Perambulatory Christmas Books, part 6
BY J. C.
Perambulatory Christmas Books, 5th series, part VI. The “Back to Basics” tour. That rough crucifix we fashioned out of old Penguins bought from the Archive Bookstore must be working. The vampiric virus of Christmas “humour” books with titles of the Do Ants Have Arseholes variety appears to be shrinking in its coffin. There are fewer than ever this year.
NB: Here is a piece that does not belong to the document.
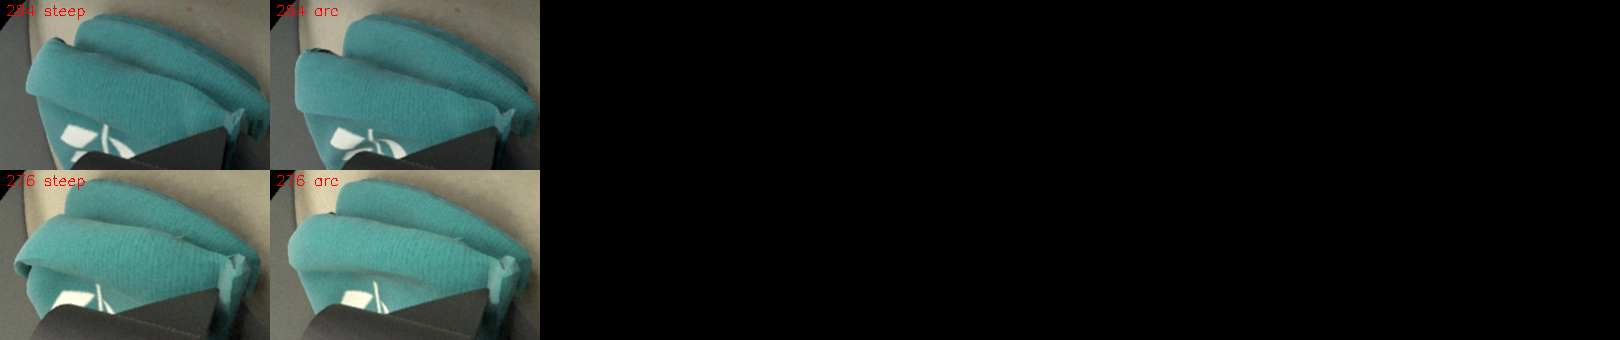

Still, the hebdomadal legwork must go on. The number of secondhand bookshops on Charing Cross Road has dwindled in recent years, but three good ones remain, almost side by side on a stretch near Leicester Square: Any Amount of Books (to which we will return), Henry Pordes and Quinto. The last is, in fact, two shops: a posh antiquarian affair upstairs (trading as Francis Edwards), with Quinto in the basement. Here, the stock is changed regularly, and most items are under £5. It was to the lower depths that we gravitated on a wet November afternoon.
No modern literary journal has attracted as much opprobrium as Encounter. The title need only be uttered or written, for the inevitable pendant phrase to follow: “funded by the CIA”. The sponsoring body was, in fact, the Congress for Cultural Freedom and early issues state the connection explicitly on the contents page, with the happy assurance that “The views expressed in Encounter are to be attributed to the writers, not the sponsors”. France had the CCF-funded Preuves, under the leadership of Raymond Aron. If the editorial view took an anti-communist squint, it was hardly surprising in post-war Europe, with Stalin’s corpse barely cold. We bought six issues at Quinto, ranging from 1953–61.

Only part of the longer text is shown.